As the industry has grown, it has also become less successful, and some contraction could be just what it needs to get back on track.
How do I know we have reached peak private equity? Because it has become the primary villain of the US economy — responsible for the high cost of everything from housing to health care. Many of the criticisms are unfair, as the presence of private equity investment is often a symptom rather than a cause of a struggling market or business. But the industry has gotten very large in recent years, and with lower returns, higher interest rates and changes in the way many large universities invest, it seems that private equity has peaked.
To which I say: This isn’t necessarily a bad thing.
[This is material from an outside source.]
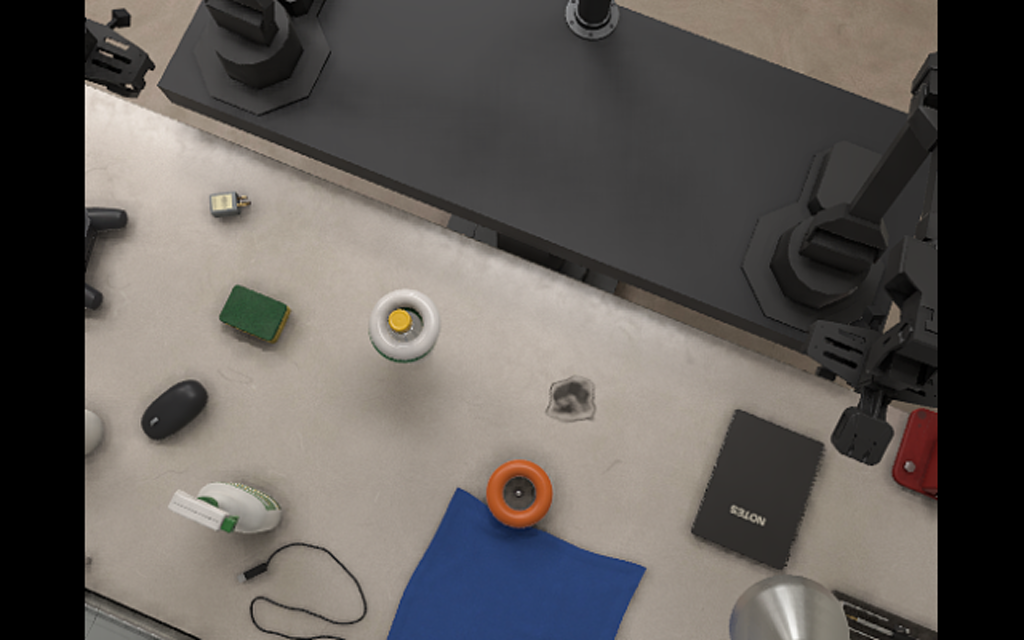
PE serves an important function, but as it has grown it has also become less successful, and some contraction could be just what it needs to get back on track.
In 2003, private equity made up less than 4% of equity markets. Now it’s more than 10%. Assets under management grew exponentially during the 2010s and are now more than $5 trillion. The growth has many explanations: The low-rate environment increased demand for better-yielding assets. Public pension plans needed assets that offered a high and consistent return. Low interest rates also made PE more profitable, because buyout funds depend on leverage. And part of it was just vibes. Pioneering investor David Swensen, who managed Yale’s endowment, made private assets central to his investment strategy because there are some advantages to less liquid assets, and other institutional endowments followed suit.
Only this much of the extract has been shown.